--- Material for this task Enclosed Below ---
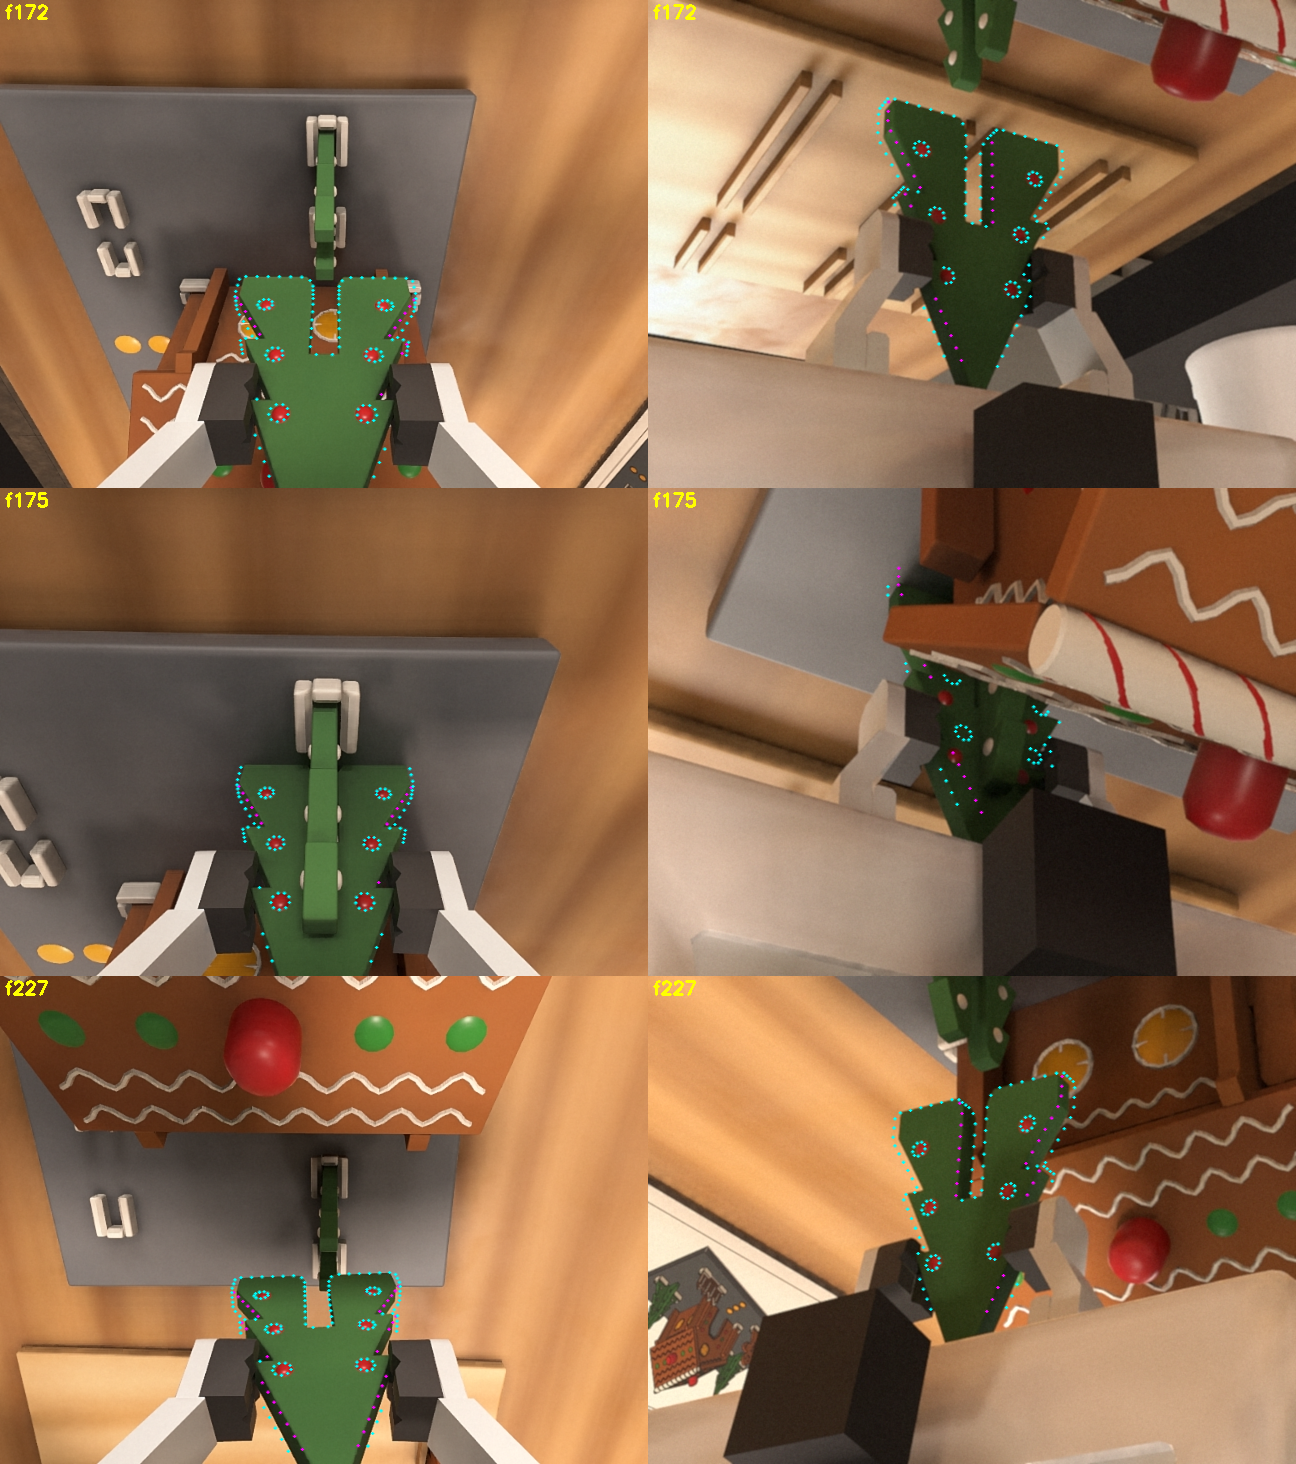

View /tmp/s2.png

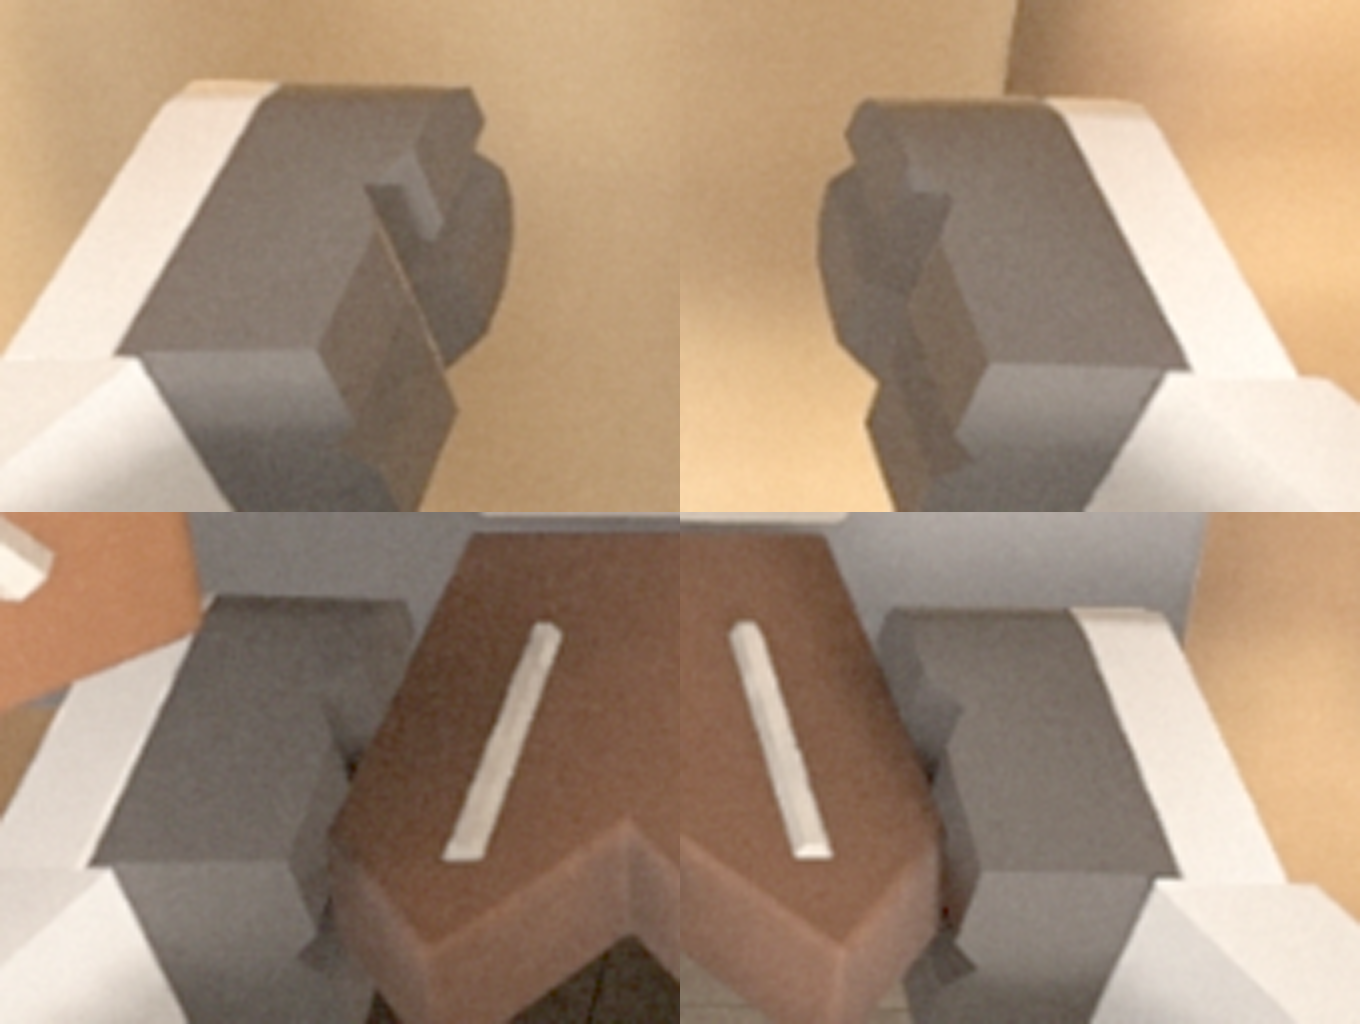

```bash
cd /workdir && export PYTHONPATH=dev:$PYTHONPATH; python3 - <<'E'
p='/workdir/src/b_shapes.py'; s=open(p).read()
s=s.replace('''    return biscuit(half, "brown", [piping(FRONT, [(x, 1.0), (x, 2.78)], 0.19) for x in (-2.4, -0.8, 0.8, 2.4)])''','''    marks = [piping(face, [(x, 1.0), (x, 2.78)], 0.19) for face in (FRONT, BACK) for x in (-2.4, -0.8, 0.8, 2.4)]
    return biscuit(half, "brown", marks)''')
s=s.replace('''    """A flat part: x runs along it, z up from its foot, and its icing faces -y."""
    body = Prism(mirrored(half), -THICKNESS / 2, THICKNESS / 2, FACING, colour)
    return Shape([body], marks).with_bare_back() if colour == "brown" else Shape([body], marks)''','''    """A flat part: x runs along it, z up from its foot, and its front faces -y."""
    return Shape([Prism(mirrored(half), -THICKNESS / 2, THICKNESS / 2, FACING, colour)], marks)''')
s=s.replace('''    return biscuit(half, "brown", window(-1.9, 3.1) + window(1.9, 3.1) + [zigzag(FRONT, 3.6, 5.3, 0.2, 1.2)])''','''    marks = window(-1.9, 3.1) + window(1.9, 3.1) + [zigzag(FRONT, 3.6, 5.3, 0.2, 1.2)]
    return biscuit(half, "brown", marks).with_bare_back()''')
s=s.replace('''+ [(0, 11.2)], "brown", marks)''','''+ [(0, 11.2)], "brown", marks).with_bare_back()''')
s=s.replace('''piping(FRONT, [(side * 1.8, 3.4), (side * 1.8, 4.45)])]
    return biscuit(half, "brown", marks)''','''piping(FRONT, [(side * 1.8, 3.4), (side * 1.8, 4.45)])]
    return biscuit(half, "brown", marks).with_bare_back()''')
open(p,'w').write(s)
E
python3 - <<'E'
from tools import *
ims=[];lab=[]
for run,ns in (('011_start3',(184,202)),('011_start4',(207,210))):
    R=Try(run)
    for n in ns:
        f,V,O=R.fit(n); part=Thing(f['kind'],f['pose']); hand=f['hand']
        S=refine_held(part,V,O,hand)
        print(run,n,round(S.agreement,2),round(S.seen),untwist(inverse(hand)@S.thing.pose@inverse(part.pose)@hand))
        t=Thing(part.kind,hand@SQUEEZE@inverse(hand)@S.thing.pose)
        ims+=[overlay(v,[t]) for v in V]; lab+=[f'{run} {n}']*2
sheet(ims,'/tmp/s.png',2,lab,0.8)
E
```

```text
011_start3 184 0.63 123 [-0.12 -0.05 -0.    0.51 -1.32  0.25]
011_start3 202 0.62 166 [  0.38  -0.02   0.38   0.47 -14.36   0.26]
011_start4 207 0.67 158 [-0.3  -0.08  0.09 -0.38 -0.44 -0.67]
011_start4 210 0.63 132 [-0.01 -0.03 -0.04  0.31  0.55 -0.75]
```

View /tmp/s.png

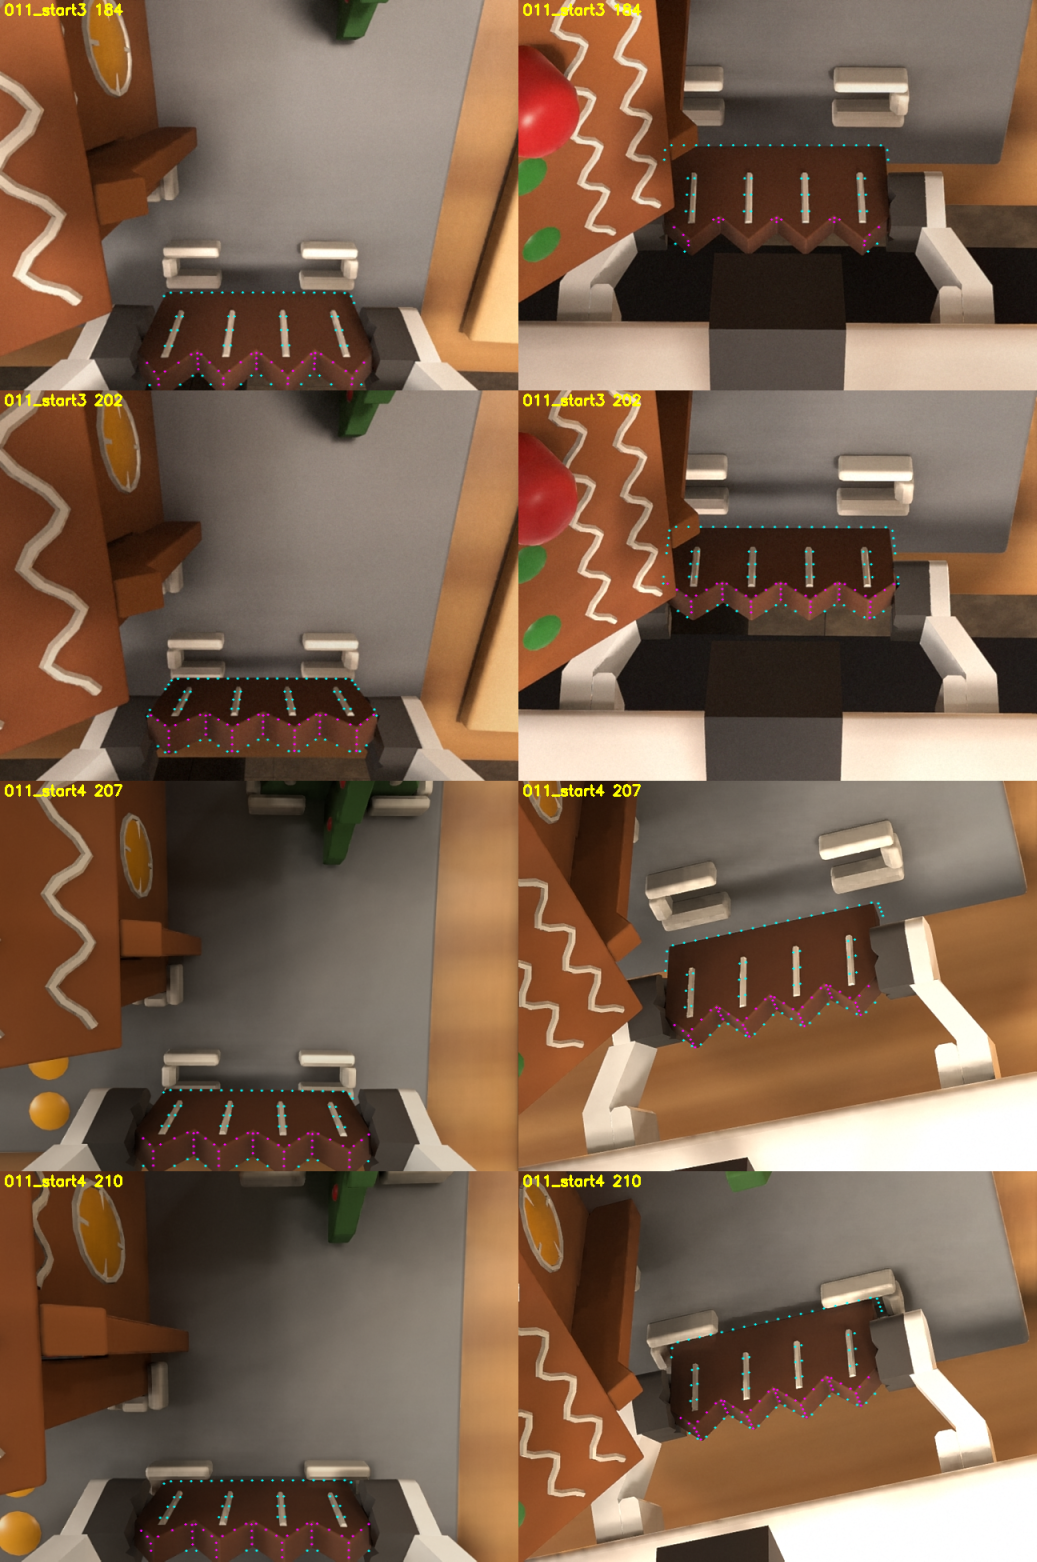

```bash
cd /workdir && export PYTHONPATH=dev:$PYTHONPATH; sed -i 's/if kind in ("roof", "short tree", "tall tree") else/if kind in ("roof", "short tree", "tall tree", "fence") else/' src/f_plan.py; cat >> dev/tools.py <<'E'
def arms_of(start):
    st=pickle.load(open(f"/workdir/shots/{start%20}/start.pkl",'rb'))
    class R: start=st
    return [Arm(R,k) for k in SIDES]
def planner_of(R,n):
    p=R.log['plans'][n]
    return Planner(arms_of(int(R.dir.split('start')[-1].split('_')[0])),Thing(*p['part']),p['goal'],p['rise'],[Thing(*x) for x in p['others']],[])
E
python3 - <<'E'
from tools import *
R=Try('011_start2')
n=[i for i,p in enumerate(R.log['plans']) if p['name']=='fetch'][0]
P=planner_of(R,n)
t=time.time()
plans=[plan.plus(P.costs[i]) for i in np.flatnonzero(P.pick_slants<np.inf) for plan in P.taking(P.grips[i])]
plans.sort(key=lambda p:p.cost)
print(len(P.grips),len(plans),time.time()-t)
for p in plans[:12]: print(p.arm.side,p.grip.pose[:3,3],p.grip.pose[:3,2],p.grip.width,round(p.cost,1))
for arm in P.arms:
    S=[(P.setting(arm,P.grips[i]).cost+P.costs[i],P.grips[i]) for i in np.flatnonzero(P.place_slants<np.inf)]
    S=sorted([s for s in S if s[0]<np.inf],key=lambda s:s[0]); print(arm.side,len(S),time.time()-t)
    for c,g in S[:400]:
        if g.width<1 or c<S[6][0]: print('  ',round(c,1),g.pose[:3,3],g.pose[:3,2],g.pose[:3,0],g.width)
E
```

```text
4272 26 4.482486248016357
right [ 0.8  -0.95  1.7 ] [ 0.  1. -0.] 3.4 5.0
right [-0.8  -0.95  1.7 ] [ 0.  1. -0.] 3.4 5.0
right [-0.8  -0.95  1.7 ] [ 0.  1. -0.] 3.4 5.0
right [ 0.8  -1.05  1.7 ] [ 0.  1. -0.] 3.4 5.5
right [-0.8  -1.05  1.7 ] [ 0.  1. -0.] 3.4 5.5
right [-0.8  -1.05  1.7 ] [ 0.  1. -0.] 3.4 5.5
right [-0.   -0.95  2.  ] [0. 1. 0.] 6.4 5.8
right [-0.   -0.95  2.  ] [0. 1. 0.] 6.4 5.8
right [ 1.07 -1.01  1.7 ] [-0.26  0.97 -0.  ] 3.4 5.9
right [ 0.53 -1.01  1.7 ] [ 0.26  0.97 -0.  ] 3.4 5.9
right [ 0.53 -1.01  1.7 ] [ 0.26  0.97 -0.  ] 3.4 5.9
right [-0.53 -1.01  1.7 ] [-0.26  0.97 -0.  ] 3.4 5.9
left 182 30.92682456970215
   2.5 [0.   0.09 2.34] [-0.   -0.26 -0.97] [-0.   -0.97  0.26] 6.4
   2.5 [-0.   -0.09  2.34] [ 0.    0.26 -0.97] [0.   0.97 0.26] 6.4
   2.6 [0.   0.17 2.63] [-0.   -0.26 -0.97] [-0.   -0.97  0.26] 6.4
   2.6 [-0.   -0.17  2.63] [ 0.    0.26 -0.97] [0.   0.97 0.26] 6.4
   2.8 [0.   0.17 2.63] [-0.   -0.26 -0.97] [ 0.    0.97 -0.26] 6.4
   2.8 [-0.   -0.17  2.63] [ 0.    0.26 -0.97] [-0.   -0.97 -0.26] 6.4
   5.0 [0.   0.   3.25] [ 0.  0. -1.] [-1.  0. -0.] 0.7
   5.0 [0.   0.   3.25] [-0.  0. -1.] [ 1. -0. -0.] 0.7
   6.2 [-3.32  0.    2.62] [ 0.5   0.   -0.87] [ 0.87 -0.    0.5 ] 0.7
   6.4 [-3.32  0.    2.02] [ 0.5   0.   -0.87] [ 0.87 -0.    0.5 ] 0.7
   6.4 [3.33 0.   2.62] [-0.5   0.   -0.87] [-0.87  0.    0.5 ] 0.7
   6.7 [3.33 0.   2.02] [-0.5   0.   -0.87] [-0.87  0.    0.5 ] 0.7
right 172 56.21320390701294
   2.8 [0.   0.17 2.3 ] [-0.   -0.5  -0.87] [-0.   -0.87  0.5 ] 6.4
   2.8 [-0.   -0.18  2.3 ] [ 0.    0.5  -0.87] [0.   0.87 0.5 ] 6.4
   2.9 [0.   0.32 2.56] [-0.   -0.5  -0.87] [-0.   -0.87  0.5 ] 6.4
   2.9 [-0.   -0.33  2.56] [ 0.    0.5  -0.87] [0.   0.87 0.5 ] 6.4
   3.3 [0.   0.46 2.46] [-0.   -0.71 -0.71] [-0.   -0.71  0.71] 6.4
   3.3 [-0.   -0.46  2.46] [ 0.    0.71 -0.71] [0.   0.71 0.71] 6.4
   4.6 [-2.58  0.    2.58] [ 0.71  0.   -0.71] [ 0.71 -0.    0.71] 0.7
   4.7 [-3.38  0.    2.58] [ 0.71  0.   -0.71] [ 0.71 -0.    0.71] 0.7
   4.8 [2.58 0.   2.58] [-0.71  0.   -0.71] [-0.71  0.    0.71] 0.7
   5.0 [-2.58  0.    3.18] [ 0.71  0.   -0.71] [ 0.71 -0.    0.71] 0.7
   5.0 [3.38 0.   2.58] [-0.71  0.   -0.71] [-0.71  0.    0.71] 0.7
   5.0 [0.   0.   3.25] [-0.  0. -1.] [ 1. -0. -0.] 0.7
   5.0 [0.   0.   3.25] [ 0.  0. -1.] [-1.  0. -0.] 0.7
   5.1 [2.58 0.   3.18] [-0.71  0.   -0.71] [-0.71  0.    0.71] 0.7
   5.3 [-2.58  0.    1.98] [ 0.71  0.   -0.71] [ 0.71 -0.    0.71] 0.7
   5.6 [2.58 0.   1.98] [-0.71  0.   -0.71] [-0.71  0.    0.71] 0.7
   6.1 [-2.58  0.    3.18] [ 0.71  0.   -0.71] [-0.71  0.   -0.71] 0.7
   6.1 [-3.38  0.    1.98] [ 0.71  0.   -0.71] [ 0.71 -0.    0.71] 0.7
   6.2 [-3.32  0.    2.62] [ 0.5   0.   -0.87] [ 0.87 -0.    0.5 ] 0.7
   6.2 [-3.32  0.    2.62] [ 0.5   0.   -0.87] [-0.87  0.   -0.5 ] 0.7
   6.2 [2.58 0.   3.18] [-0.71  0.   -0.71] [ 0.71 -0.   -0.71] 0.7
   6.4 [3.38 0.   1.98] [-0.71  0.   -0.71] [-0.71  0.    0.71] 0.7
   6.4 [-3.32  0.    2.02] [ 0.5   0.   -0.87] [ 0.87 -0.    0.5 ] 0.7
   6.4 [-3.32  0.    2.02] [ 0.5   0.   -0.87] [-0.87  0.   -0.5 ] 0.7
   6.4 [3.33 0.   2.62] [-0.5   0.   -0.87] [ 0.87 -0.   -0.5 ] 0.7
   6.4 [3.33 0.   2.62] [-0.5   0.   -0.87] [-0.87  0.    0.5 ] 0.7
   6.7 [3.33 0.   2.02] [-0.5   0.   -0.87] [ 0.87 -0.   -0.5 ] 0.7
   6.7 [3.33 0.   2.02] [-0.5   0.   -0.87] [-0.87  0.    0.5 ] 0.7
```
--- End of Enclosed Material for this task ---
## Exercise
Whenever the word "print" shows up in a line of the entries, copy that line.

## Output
        print(run,n,round(S.agreement,2),round(S.seen),untwist(inverse(hand)@S.thing.pose@inverse(part.pose)@hand))
print(len(P.grips),len(plans),time.time()-t)
for p in plans[:12]: print(p.arm.side,p.grip.pose[:3,3],p.grip.pose[:3,2],p.grip.width,round(p.cost,1))
    S=sorted([s for s in S if s[0]<np.inf],key=lambda s:s[0]); print(arm.side,len(S),time.time()-t)
        if g.width<1 or c<S[6][0]: print('  ',round(c,1),g.pose[:3,3],g.pose[:3,2],g.pose[:3,0],g.width)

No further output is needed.